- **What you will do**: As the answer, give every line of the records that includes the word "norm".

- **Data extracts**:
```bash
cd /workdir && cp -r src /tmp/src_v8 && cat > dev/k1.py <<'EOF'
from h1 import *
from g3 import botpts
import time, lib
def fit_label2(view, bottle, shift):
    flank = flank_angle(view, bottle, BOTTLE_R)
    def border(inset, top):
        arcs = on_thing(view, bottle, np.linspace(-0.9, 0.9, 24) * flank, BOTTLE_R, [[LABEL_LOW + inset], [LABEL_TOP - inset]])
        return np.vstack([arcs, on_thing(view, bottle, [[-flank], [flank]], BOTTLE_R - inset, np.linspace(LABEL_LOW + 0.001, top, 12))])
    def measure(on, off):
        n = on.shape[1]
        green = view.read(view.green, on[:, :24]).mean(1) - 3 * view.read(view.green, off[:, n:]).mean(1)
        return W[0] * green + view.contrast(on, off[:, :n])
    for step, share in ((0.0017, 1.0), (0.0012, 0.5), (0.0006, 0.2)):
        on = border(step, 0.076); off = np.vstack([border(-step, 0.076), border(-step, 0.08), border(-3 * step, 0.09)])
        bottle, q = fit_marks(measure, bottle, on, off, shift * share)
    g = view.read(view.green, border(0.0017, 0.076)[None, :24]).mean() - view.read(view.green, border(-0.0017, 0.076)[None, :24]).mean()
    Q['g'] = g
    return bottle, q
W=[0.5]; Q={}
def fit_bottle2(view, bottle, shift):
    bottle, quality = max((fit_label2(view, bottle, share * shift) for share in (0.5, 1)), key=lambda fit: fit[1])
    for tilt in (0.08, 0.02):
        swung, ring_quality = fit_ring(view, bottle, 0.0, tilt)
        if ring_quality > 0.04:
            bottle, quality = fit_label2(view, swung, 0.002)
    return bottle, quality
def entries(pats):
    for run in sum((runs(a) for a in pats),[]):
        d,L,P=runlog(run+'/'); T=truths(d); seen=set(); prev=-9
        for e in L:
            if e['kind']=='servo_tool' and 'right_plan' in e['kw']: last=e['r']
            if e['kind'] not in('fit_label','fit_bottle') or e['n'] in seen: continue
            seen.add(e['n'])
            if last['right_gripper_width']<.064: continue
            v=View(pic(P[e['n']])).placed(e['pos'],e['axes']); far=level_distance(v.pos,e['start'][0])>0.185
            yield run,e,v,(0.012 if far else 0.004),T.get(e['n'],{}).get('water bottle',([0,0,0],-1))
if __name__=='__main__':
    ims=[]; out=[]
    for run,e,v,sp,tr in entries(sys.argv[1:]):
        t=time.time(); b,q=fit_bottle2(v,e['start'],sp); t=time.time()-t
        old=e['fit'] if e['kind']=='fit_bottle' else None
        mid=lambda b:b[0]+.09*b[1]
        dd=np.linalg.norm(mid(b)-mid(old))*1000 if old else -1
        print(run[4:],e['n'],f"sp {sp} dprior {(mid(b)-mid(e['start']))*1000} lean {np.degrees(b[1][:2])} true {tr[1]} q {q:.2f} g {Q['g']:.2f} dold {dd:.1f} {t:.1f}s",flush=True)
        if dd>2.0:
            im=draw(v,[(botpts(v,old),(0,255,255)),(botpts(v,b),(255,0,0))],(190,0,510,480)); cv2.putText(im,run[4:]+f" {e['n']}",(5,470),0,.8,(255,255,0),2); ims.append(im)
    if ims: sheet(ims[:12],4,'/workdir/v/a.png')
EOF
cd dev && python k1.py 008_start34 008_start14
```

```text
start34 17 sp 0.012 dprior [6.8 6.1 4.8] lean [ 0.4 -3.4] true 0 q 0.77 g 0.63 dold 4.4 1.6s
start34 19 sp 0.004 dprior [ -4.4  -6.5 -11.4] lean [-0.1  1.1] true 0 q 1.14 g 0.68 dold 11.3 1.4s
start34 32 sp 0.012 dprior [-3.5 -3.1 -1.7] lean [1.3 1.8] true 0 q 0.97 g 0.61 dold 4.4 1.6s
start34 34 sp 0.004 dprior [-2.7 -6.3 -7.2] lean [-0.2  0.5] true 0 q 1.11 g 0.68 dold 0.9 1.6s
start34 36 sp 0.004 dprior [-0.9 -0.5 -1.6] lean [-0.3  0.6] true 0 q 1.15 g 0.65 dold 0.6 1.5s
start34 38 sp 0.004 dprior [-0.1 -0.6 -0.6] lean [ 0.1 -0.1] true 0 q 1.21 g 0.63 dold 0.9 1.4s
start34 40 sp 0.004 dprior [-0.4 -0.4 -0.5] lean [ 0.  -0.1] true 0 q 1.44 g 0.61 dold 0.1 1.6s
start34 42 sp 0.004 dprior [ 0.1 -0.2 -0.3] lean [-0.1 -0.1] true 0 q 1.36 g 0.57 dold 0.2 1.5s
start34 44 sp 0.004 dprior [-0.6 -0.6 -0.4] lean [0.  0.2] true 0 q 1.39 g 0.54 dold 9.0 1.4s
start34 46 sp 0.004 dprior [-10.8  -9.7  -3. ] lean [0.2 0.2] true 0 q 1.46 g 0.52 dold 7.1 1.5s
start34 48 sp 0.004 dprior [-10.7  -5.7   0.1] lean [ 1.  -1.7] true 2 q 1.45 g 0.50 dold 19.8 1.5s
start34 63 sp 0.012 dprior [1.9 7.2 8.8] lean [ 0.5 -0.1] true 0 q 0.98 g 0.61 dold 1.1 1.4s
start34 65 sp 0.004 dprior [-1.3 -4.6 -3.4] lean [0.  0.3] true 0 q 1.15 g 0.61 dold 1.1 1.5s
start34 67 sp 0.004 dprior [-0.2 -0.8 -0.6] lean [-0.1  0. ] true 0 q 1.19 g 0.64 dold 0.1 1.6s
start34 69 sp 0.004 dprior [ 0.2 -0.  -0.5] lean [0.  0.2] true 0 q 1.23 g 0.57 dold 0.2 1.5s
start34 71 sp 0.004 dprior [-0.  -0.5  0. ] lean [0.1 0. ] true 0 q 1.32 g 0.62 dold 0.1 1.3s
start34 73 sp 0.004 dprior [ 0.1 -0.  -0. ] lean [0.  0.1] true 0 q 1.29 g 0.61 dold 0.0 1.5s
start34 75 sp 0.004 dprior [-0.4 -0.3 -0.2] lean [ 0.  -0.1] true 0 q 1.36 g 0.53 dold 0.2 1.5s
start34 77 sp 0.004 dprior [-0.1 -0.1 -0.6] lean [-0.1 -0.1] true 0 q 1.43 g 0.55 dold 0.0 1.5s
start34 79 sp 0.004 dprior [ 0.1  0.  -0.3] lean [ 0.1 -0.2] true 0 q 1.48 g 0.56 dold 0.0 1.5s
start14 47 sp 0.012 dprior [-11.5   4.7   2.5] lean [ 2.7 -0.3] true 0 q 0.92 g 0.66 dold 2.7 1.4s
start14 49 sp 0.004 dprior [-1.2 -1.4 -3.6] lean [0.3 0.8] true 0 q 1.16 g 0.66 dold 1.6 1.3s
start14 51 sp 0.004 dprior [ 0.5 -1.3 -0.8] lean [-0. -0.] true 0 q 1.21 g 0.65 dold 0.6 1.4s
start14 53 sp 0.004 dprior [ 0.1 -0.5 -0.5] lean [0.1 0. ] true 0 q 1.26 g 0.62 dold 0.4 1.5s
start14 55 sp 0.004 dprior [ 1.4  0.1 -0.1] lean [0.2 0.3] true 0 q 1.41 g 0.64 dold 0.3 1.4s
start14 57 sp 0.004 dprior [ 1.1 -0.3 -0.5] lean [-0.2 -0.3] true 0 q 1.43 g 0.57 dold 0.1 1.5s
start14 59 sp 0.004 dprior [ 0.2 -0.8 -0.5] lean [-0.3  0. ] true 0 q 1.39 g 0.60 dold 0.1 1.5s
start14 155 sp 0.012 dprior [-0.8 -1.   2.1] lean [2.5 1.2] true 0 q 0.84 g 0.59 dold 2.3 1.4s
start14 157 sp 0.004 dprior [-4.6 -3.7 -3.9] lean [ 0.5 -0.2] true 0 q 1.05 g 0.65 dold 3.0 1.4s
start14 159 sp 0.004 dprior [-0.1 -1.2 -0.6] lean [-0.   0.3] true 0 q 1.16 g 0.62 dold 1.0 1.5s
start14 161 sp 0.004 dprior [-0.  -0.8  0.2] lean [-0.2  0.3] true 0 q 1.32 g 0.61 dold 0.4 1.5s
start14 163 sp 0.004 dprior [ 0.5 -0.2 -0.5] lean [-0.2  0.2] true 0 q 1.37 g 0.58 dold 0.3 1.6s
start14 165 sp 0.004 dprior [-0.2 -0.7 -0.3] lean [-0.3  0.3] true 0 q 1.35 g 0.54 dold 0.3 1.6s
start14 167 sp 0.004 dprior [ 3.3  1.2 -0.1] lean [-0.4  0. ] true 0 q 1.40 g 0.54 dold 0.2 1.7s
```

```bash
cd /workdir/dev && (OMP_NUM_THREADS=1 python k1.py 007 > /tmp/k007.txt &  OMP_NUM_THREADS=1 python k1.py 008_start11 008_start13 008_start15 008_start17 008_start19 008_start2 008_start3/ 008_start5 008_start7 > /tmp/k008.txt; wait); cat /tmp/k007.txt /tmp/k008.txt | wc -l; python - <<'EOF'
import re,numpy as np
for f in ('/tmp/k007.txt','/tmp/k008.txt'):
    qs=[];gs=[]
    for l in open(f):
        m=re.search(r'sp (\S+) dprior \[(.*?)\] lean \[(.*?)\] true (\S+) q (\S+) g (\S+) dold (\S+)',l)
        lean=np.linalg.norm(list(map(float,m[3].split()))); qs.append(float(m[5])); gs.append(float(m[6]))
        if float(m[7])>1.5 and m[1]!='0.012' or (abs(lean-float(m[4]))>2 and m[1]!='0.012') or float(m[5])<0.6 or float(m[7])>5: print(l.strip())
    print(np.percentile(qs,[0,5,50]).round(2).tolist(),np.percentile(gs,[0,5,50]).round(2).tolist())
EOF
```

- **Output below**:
        dd=np.linalg.norm(mid(b)-mid(old))*1000 if old else -1
        lean=np.linalg.norm(list(map(float,m[3].split()))); qs.append(float(m[5])); gs.append(float(m[6]))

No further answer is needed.